Depending on the model chosen, it would take between 10 to 56 years for a city bank to break even. It estimated that startup costs, operational subsidies, and capital investments – depending on the model chosen would be $184 million, $1.6 billion or $3.9 billion.

Lawmakers should look hard at both sides of the cold, hard ledger sheet. Just in case one side doesn’t add up.

Kerry Jackson is a fellow with the Center for California Reform at the Pacific Research Institute.

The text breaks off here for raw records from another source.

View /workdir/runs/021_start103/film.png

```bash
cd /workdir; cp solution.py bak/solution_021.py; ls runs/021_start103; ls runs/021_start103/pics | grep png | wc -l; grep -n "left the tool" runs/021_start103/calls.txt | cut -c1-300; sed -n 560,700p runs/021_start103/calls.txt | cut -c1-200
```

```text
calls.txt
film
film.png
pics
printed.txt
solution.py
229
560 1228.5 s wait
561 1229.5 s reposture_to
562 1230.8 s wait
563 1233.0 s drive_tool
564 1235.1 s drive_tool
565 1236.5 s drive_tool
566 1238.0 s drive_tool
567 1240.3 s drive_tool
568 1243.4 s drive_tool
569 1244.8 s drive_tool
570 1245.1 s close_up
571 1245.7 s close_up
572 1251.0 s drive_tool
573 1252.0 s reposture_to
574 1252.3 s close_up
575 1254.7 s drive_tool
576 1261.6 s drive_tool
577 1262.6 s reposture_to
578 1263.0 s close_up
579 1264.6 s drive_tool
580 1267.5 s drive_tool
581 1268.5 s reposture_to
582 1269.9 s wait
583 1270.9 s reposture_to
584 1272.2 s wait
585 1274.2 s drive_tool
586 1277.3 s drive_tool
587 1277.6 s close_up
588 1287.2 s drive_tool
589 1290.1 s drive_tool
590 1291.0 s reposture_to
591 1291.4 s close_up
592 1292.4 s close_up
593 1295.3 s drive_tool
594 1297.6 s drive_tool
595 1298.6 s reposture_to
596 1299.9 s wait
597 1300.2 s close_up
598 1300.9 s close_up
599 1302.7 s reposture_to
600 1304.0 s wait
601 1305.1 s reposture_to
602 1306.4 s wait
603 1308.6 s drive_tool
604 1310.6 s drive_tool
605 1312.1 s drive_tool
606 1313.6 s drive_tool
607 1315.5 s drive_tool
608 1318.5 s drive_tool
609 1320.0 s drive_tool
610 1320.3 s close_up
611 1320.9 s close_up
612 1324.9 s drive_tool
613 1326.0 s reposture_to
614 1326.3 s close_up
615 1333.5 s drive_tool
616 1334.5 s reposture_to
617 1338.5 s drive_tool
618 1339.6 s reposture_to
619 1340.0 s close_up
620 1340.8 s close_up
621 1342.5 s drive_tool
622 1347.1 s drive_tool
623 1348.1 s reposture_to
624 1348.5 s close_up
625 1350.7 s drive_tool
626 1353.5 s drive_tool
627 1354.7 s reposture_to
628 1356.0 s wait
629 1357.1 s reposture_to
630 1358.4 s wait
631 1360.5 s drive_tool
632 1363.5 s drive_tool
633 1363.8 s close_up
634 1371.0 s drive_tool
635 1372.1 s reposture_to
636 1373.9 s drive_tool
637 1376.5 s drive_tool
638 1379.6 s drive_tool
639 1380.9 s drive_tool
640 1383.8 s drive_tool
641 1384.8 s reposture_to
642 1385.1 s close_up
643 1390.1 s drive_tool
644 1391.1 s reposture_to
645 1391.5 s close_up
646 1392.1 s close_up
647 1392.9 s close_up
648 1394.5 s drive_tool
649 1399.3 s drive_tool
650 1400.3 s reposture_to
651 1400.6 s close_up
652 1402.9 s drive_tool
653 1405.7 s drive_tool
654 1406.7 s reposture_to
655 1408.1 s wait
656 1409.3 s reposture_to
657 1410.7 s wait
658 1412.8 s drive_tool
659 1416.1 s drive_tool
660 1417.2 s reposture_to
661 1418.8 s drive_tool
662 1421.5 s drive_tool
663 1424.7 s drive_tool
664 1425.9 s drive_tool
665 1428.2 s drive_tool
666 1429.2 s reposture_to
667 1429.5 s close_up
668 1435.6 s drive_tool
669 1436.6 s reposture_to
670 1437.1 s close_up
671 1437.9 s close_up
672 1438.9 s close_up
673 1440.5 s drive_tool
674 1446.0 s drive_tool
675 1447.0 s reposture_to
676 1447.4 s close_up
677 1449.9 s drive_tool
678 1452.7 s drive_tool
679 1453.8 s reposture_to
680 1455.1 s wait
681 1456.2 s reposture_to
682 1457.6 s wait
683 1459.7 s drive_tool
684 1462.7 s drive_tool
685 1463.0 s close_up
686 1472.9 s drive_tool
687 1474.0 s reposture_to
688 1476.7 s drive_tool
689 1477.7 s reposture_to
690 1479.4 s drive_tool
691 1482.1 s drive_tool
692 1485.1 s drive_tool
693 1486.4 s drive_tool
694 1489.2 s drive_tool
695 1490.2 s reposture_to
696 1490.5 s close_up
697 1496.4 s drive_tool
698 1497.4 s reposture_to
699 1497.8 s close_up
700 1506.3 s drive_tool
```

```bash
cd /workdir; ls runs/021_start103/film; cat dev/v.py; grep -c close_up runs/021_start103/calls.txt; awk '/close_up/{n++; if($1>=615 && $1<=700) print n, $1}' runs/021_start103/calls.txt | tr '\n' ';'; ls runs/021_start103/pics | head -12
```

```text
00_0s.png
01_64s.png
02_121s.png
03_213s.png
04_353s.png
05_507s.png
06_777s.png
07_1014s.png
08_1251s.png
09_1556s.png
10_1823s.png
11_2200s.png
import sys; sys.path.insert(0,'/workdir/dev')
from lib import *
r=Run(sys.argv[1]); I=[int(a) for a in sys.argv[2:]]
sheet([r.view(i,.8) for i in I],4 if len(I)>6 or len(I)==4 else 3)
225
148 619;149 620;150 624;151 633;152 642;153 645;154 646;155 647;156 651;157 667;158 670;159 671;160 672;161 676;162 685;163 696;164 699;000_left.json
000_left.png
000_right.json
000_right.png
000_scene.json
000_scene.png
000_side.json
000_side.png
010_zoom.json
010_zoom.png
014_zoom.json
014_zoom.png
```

This article was originally published by the Pacific Research Institute.

Comments

  1. The govt can not operate a business. Every time they try they fail and cost the taxpayers a fortune

    • Boris Badenov says

      The government IS a business and it’s an utter FAILURE. This will be yet another black hole of graft and corruption and endless taxpayer dollars flowing in.

  2. The Captive says

    Why? Let damn-Dems control even more of our hard earned money and then scam off of it? This is just another ploy to SOCIALISM isn’t it? This horrible party has failed the people who are legally here and of course will make sure the ILLEGALS GET A SHARE OF MONEY THAT ISN’T THEIRS.
    NO ! No to a state bank!

  3. Bogiewheel says

    Remember when California wanted a State bank to bypass the Federal law against marijuana.

    Money derived from harvesting marijuana was not legal to deposit
    In the Federal Banking system.

    Now we are to believe that the poor are in need, at cost to the tax
    payer. Sounds more like vote harvesting.

    They further want us to accept that the excess of “ exorbitant fees” will be eliminated.

    Would it not be better to lower or eradicate the radical taxes
    foisted upon the citizens by the pie-in-sky Socialist dreamers and their cabal in Sacramento.

  4. Joe Claypool says

    There is absolutely no efficiency in any government run institution. Why should we let the state do reckless, social. political acts with our financial system. The Fed is bad enough.

    • Boris Badenov says

      You are a master of understatement sir. It took the USPS a WEEK to get my quarterly tax payment from Campbell, to Sacramento. The schools are opening with so much convoluted nonsense it’s hard to follow from day to day what is going on.